President Cyril Ramaphosa answered a number of questions in the National Council of Provinces on Thursday (10 October).
The questions covered a wide range of issues, including the government’s plans for border control, gender-based violence, and the economy.
However, much of the discussion focused on Eskom and the future of the embattled power utility.
When asked whether the government will sell any Eskom power stations – as outlined in finance minister Tito Mboweni’s proposed economic policy – Ramaphosa said there were issues with this plan.
He noted that a number of the country’s power stations are set to be decommissioned due to age, while the country is reliant on the newer stations for power generation.
Ramaphosa said that there are also a number of periphery issues to consider, including entire communities which were attached to and relied on power stations for job creation.
“Unless somebody will come forward and say ‘I will buy this power station, will operate it for the next 20-40 years, and breathe life into it’, then you are looking at a different proposition.
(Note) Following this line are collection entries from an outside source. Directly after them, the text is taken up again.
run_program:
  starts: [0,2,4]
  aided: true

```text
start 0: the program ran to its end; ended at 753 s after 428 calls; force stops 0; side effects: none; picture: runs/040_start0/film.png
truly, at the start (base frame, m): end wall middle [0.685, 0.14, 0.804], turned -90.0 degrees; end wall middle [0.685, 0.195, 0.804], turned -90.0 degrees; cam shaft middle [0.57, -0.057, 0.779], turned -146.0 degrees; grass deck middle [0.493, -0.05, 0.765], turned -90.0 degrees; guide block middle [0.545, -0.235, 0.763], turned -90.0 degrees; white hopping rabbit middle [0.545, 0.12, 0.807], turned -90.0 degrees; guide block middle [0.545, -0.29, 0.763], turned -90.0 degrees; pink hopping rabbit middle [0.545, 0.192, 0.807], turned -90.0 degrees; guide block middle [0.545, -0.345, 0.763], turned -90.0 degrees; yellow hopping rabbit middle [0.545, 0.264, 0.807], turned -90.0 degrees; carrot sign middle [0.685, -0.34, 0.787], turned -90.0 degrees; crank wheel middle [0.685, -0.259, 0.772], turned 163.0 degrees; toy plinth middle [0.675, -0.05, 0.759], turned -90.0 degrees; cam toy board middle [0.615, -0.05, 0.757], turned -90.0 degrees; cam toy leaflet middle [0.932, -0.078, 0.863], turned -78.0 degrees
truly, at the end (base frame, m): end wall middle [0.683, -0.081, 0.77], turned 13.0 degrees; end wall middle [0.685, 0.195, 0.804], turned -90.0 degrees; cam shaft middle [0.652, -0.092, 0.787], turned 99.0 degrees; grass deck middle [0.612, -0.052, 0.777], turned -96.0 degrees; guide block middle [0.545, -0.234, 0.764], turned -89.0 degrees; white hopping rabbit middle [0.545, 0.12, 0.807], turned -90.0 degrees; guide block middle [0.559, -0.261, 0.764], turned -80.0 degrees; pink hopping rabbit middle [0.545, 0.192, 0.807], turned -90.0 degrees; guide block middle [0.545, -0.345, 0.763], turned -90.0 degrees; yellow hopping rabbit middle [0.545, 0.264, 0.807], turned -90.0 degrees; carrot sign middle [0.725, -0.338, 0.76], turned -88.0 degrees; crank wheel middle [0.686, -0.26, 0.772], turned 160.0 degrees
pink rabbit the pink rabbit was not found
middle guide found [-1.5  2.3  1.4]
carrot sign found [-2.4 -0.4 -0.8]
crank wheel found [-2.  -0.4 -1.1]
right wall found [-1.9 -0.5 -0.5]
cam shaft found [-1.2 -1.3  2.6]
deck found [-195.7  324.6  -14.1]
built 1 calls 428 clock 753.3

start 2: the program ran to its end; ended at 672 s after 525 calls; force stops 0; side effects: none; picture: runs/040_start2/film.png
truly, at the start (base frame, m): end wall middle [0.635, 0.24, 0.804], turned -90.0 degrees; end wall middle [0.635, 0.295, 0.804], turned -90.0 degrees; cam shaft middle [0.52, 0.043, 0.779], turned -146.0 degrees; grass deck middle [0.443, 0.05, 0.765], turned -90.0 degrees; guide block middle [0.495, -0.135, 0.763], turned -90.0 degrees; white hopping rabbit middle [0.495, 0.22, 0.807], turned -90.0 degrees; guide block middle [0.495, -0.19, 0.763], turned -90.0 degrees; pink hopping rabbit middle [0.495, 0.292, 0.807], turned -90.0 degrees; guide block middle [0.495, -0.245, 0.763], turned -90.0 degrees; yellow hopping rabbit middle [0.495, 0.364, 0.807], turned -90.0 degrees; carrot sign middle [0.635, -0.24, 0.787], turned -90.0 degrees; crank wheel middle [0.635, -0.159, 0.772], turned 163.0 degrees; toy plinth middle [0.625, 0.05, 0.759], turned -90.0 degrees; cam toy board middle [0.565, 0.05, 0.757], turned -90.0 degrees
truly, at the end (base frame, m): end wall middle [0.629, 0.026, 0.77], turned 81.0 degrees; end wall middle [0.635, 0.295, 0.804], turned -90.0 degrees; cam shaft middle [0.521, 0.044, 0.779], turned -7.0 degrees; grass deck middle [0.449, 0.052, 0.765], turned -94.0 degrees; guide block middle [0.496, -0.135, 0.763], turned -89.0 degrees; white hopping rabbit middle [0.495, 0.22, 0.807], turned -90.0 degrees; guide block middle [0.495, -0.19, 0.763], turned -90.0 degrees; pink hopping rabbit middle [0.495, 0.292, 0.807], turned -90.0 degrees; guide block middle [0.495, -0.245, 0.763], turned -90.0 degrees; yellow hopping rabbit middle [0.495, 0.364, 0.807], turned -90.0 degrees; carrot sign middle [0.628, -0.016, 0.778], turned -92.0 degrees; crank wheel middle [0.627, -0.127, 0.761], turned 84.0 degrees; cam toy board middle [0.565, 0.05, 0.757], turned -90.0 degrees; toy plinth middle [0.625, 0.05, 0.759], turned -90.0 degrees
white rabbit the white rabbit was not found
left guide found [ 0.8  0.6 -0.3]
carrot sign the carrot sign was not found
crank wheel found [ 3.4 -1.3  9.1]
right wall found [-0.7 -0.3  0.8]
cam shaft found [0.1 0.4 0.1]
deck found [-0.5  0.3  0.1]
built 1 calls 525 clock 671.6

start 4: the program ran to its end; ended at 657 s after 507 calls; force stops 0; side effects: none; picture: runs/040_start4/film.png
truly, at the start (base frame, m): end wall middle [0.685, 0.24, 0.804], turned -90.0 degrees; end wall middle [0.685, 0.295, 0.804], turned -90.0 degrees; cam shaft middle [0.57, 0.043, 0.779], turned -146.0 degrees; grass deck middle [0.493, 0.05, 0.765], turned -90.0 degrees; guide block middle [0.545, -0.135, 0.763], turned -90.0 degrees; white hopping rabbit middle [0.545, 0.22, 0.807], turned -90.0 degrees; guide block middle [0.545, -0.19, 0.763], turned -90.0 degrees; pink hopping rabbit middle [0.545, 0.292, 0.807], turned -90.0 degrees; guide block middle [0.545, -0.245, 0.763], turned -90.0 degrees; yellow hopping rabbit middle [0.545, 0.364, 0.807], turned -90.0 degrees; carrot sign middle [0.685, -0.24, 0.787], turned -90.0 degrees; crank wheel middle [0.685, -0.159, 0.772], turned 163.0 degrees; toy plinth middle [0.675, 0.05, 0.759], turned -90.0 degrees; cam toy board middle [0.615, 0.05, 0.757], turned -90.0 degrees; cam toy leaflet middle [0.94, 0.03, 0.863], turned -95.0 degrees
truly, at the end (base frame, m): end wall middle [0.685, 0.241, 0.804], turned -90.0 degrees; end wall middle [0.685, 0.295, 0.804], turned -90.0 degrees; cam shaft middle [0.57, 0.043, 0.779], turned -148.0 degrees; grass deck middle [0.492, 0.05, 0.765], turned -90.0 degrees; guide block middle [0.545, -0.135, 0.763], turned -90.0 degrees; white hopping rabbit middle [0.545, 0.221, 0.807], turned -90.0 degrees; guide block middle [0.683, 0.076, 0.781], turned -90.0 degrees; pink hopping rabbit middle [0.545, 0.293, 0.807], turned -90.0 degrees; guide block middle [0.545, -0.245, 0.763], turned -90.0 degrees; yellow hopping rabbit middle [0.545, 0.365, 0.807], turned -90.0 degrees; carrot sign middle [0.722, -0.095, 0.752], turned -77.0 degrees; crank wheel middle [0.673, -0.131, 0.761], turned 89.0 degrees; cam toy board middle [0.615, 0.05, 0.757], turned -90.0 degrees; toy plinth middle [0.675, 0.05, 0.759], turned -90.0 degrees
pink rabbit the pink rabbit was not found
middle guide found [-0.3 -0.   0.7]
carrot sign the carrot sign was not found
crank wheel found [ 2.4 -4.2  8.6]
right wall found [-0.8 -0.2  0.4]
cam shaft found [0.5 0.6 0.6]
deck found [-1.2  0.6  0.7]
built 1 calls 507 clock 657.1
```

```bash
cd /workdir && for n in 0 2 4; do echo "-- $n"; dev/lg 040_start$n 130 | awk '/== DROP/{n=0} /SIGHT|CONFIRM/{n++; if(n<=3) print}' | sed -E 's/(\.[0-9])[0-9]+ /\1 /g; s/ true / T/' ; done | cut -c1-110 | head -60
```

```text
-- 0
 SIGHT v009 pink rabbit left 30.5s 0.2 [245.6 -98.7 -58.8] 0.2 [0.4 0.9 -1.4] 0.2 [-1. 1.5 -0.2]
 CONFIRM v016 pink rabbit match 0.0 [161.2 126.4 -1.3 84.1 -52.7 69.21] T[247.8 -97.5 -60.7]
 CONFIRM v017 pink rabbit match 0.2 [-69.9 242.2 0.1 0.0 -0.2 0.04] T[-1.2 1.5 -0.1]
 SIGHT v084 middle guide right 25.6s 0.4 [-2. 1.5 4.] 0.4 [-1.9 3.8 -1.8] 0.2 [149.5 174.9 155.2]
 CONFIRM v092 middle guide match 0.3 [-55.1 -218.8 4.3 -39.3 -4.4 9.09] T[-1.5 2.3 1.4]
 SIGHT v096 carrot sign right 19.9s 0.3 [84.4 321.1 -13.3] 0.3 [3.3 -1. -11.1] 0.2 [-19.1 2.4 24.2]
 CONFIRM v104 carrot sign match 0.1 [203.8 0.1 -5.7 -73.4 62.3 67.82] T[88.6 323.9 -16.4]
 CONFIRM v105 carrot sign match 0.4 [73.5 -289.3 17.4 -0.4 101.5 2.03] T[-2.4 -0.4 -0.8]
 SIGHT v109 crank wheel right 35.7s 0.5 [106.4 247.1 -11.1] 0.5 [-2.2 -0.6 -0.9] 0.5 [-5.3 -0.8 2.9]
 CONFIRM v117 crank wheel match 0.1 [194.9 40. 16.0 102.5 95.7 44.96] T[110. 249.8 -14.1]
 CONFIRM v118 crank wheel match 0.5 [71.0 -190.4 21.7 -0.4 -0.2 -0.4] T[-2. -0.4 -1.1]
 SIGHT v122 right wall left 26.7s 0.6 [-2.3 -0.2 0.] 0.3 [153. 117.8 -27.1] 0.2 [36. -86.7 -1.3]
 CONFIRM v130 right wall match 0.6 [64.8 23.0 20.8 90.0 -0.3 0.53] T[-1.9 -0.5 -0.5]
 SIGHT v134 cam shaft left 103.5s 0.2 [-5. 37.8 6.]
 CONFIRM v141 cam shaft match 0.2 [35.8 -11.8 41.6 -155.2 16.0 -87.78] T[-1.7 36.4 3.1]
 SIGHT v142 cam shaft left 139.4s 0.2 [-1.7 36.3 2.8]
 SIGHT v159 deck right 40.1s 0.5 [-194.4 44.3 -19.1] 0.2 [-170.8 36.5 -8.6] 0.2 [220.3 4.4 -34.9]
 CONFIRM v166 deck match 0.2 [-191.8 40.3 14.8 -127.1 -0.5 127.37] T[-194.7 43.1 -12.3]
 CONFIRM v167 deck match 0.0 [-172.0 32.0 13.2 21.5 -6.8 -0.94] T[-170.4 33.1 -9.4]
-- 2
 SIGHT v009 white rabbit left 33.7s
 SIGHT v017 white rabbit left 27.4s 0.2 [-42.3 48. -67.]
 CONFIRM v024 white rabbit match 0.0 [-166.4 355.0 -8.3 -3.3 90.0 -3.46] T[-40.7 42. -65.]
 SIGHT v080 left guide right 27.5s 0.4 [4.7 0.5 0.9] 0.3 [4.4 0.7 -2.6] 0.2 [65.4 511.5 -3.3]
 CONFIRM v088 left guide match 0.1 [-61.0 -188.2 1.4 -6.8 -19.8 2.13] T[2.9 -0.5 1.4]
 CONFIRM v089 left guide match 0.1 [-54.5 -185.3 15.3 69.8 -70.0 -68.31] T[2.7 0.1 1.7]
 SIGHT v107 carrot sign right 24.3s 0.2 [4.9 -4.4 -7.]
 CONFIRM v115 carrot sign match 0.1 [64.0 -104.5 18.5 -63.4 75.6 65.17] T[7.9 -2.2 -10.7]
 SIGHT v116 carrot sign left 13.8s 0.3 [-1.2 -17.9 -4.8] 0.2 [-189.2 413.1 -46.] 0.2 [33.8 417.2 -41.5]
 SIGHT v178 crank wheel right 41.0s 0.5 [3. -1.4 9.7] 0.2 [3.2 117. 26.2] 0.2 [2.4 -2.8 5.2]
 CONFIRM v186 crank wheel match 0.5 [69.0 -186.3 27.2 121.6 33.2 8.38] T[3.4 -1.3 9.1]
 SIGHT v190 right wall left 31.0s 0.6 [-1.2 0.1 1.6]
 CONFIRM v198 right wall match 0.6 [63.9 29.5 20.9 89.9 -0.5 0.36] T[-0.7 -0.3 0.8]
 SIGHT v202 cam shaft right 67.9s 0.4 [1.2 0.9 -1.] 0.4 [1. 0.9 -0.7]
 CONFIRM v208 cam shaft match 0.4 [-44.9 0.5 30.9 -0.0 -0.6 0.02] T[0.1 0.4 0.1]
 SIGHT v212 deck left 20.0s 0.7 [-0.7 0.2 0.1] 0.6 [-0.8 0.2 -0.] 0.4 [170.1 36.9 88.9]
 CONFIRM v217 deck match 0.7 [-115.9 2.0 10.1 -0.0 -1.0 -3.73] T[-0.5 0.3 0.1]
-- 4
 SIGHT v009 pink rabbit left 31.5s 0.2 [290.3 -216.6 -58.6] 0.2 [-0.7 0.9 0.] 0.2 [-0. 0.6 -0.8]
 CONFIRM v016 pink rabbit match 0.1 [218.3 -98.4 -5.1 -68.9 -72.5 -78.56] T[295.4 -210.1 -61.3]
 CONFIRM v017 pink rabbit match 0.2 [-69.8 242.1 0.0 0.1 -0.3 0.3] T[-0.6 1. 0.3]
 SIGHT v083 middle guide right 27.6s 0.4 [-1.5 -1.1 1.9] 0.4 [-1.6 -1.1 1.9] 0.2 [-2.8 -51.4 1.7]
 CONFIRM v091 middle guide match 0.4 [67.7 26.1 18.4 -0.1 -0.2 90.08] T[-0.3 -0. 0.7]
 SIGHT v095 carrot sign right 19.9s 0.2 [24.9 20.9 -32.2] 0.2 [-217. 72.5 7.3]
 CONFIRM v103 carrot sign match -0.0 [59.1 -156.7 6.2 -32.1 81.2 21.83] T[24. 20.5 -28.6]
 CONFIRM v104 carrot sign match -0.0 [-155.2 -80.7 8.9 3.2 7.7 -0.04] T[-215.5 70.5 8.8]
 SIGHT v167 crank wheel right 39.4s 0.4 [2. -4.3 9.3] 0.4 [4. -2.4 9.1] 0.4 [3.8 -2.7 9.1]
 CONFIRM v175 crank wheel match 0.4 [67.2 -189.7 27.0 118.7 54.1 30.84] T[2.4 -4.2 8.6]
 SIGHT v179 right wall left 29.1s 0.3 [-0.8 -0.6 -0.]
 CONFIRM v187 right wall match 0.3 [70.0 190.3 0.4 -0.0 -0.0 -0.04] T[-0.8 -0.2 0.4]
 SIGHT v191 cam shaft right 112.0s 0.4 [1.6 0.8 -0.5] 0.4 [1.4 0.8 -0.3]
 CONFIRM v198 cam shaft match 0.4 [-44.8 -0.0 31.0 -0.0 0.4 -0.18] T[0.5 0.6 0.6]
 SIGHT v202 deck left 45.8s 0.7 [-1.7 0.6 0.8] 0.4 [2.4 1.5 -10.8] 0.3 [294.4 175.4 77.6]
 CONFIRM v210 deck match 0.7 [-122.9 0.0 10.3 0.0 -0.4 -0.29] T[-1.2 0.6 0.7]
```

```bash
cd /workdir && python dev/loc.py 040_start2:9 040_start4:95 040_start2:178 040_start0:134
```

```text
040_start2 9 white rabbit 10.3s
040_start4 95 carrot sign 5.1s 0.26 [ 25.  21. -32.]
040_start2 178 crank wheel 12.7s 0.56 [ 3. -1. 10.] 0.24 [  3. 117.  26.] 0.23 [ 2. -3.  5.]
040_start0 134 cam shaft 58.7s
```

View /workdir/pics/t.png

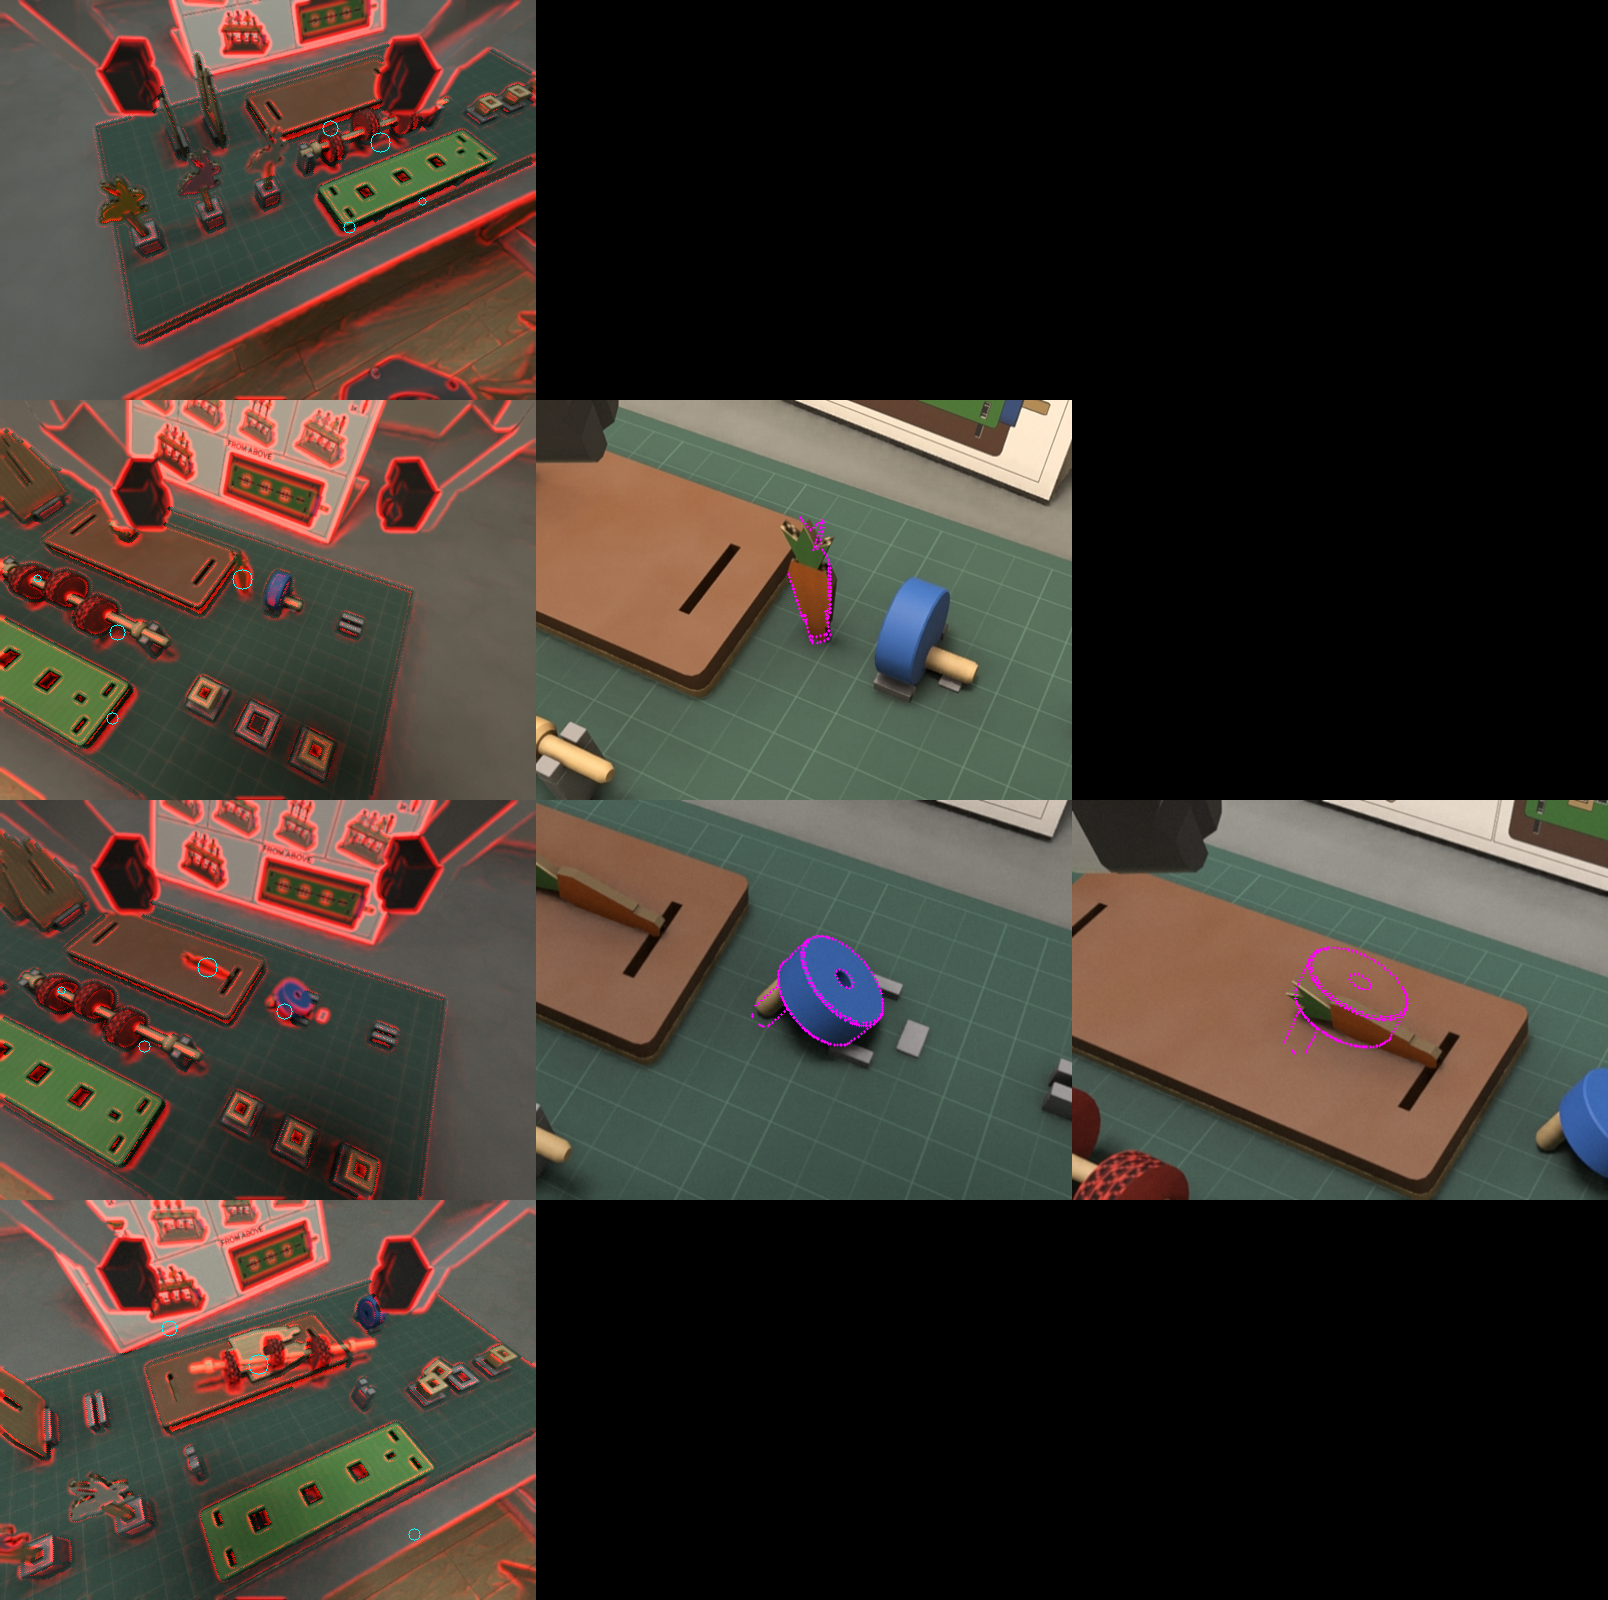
“But inherently we are saying we are not in the business in selling power stations because which power stations would we sell?”
Too big to fail
Speaking on Eskom’s structural issues, Ramaphosa said that the power utility is facing deep-rooted problems of corruption and state capture.
“My own sense is that if there ever was an entity of government that was totally and completely captured, it was Eskom,” he said.
“It was easy to capture because they were able to see how big it is – the biggest corporation in our country – generating revenue that is far above many other companies in our country.
“Once they set their eye on Eskom they went in with great effectiveness.”
Ramaphosa said that much of the damage caused by corruption has only come to light recently as the country has held a number of commissions of inquiry.
He added that Eskom is ‘too big to fail’.